Singapore’s sovereign wealth fund has partnered with Australian property group Charter Hall to buy a 49 percent stake in a portfolio of convenience stores operated by Ampol, Australia’s biggest oil refiner, for A$682 million ($488.9 million).
Ampol, formerly Caltex Australia, said Monday it will retain a 51 percent stake in the 203 freehold convenience stores that it had spun off into an unlisted property trust this week to facilitate the deal.
Upon completion of the transaction, which is expected by year-end, GIC will have an effective 46.55 percent stake in the trust, while Charter Hall will hold 2.45 percent, Charter Hall said in a statement to Mingtiandi.
The transaction, which values the retail assets at A$1.4 billion, comes after Canada’s Alimentation Couche-Tard convenience store chain in April withdrew a proposed A$8.8 billion takeover of Ampol as the COVID-19 pandemic sent the refiner’s fuel profit margins plummeting.
Value in a Volatile Market
“The transaction represents a compelling value in volatile market conditions,” Matt Halliday, managing director and CEO of Ampol, said in a statement.
The convenience store portfolio was identified as an opportunity to unlock the value of the retail assets following a review of Ampol’s nationwide network last year, Halliday said. Besides selling fuel, the outlets sell groceries as well as meals for breakfast, lunch and dinner.
Ampol is rebranding its Caltex Australia petrol stations back to its original Aussie name after US energy giant Chevron terminated its licensing agreement with the refiner late in 2019. Originally established as Australian Motorists Petrol Company in 1936, Ampol merged with Caltex Australia in 1995 with Chevron controlling rights to the Caltex brand.
Stores Leased Back to Ampol
Under the terms of the joint venture, the sites of the convenience stores will be leased back to Ampol, with the weighted average lease expiry (WALE) across the properties at 19.2 years. The initial lease agreements on the sites are for 10 years, followed by multiple five-year extensions, according to Charter Hall.

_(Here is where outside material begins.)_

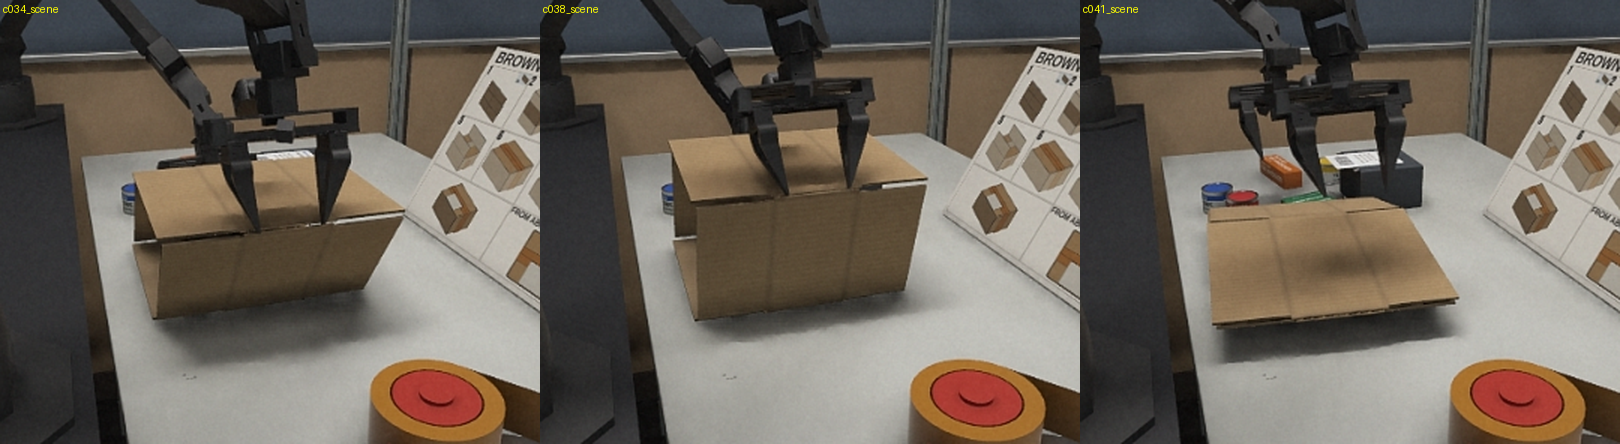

The trust will receive approximately A$77 million in rental payments from Ampol in the first year. Thereafter, rents will be subject to annual reviews for potential escalation of between two percent and five percent, factoring in inflation.
Ampol said the trust will provide the company a platform to potentially acquire future sites, with these new stores likely to be injected into the investment vehicle over time.
Defensive Assets Amid Pandemic
“This off market transaction follows regular dialogue with the Ampol team over the past two years and reinforces our confidence in the convenience retail sector,” David Harrison, managing director and CEO of Charter Hall, said in a statement. “The extension of our 15-year relationship with GIC further grows the breadth of this multi-sector relationship and reflects our strong market position and continued conviction for long WALE assets with strong underlying investment fundamentals.”
Charter Hall already owns an existing portfolio of 225 convenience stores leased to BP, 55 shopping centers anchored by at least one supermarket and 55 Bunnings large format hardware outlets.
These assets proved “defensive and resilient” through the government imposed lockdowns earlier this year to curb the spread of COVID-19, with its supermarket tenants including Woolworths and Coles, as well as the BP convenience stores, remaining open through government mandated closures of shopping malls and offices, the company said.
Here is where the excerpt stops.